Die Diskussion über die DDR wird gern und oft auf die Stasi reduziert. Worauf sich dieses System jedoch im Alltag stützte, welche kleinen, aber in der Masse lange Zeit doch so erfolgreichen Druckhebel die Staatspartei SED einsetzte, um „ihr Volk“ in Zaum zu halten, und wie sehr das Prinzip Mangel die sozialistische Wirtschaft chronisch durchzog, wird darüber schnell vergessen. Über eben diesen „Wundersamen Alltag im volkseigenen Betrieb“ schreibt Friedbert Hähnel: Der heute 60-Jährige war in den 1970er und 1980er Jahren Schichtleiter und später Materialwirtschaftler und Beschaffer in der Radebeuler Außenstelle des „VEB Verkehrs- und Tiefbaukombinat Dresden“. Dort erlebte er aus erster Hand chronischen Ersatzteilmangel, Hamstermentalität der Betriebe, die Degeneration von der Geld- zur Tauschwirtschaft, aber auch Geschenke-Korruption und Parteibegünstigung.
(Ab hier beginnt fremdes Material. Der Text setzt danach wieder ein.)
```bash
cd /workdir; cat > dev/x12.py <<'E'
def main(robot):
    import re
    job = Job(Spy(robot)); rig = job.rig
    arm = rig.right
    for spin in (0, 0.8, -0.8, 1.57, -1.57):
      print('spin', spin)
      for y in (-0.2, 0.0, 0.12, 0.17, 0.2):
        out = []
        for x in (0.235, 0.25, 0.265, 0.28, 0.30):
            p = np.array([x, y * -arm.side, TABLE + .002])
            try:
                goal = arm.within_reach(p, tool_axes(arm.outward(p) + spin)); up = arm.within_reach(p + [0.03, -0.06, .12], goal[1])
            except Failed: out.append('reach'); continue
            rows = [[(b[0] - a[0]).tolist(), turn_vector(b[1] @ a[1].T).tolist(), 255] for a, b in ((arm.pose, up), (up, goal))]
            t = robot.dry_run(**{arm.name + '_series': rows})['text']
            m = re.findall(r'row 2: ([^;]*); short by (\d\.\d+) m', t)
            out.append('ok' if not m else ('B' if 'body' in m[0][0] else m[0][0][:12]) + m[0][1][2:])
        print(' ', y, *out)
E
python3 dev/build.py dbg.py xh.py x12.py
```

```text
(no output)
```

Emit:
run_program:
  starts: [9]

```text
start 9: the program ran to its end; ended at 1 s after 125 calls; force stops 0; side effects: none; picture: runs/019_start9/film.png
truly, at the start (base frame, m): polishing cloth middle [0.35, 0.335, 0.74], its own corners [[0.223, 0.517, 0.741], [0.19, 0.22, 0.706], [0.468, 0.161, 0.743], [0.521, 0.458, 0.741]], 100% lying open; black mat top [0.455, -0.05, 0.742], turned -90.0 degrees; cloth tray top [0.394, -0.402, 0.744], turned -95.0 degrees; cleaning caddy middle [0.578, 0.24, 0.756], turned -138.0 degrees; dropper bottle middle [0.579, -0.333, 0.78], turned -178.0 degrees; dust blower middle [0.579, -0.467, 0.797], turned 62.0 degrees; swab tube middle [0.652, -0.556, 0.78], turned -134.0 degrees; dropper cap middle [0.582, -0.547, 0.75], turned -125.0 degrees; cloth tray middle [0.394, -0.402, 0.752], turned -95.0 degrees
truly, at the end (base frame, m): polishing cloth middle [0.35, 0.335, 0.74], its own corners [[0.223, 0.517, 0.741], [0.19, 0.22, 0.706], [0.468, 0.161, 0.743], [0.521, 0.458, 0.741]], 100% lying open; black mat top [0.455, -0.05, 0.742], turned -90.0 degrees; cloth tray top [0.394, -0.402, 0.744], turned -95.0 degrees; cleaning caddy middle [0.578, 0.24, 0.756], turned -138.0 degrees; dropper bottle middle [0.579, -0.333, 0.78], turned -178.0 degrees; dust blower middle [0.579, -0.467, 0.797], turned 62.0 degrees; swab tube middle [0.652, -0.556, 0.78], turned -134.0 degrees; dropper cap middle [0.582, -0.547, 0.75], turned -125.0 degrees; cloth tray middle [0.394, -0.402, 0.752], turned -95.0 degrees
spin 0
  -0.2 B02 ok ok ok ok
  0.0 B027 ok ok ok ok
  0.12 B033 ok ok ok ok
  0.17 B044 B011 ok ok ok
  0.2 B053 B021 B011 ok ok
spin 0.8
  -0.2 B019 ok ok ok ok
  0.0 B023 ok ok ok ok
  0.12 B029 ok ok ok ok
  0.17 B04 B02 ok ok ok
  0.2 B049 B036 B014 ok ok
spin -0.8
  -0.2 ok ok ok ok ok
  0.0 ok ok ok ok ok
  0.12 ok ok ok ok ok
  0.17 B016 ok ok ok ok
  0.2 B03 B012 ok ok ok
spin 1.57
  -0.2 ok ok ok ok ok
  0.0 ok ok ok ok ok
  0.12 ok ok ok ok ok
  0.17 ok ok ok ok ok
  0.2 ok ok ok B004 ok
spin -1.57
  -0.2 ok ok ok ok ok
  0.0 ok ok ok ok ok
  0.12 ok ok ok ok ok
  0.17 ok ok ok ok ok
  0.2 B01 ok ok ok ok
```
Dass die DDR ein zutiefst korruptes Staatswesen war, mögen viele vielleicht zunächst verblüfft bestreiten: Aber was im privaten Beschaffungsalltag von Otto Normalbürger usus war – zum Beispiel Ketchup gegen Arzttermin, Blaue Fliesen alias Westgeld gegen Handwerkerleistungen – , war so ähnlich auch im VEB-Alltag üblich, wie Hähnel in Erinnerung ruft: Da wurden Laster von Baustellen abgezogen, um Betriebsleiter X eine Humusfuhre in den privaten Garten zu karren, damit der Hydraulikzylinder aus seinem VEB-Lager herausrückte. Da wurden Schlosser in Restaurants eingeladen, damit die dringend benötigte Teile reparierten, teils aufwendige Ringtausch-Aktionen zwischen Betrieben, ja bis hin zur NVA und ins sozialistische Ausland organisiert, die meist auch mit individuellen „Schmiermitteln“ initiiert wurden…
Arbeiter nahmen „Holt mehr raus aus den VEBs“ wörtlich
Auch auf andere Folgen chronischer Ineffizienz von Staatswirtschaft legt der Autor den Finger: Weil Geld zweirangig war, Ressourcen-Besitz die eigentliche Währung, hamsterten die Betriebe Material und Teile in Größenordnungen und entzogen sie den Wirtschaftskreisläufen. Auch nahmen viele Arbeiter das Motto „Holt mehr raus aus unseren Betrieben“ wörtlich und bedienten sich fleißig an Mangelwaren für den privaten Gebrauch.
Nicht zu vergessen die RGW-Arbeitsteilung, die sich theoretisch gut anhörte, in der Praxis aber nur selten wirklich funktionierte. Sehr amüsant zum Beispiel Hähnels Schilderung einer Rumänienreise der Radebeuler und Dresdner Kollegen: In ihrer Verzweiflung über rumänische Laster, die zu großen Teilen schon kaputt in der DDR eintrafen, organisierten sie einen Konvoi aus Fahrern und Schlossern, die die nächste Lkw-Marge direkt am Werk abholen sollte. Wegen ständiger Ausfälle der Laster geriet die Rückreise indes zur Odyssee.
Fazit:
Sicher: Hähnels Buch ist kein wissenschaftliches und kaum ein analytisches Werk. Aber durch seinen Blick für wichtige Alltagsdetails, an die er sich verblüffend gut erinnert, ist es doch eine gute Quelle für die Disfunktions-Abläufe der volkseigenen Wirtschaft. Dabei ist es noch nicht mal agitatorisch – wie leider vieler solcher Bücher – geschrieben, sondern eher nüchtern bis sarkastisch und dadurch auch unterhaltsam zu lesen. Etwas irritierend fallen freilich manche unfeine Bemerkungen über Kolleginnen und Kollegen auf: Wer Schweißflecken auf der Bluse hatte, mag in einem Roman ein amüsantes Detail sein – es in einem Bericht über reale Menschen zu erwähnen, ist wenig gentlemanlike.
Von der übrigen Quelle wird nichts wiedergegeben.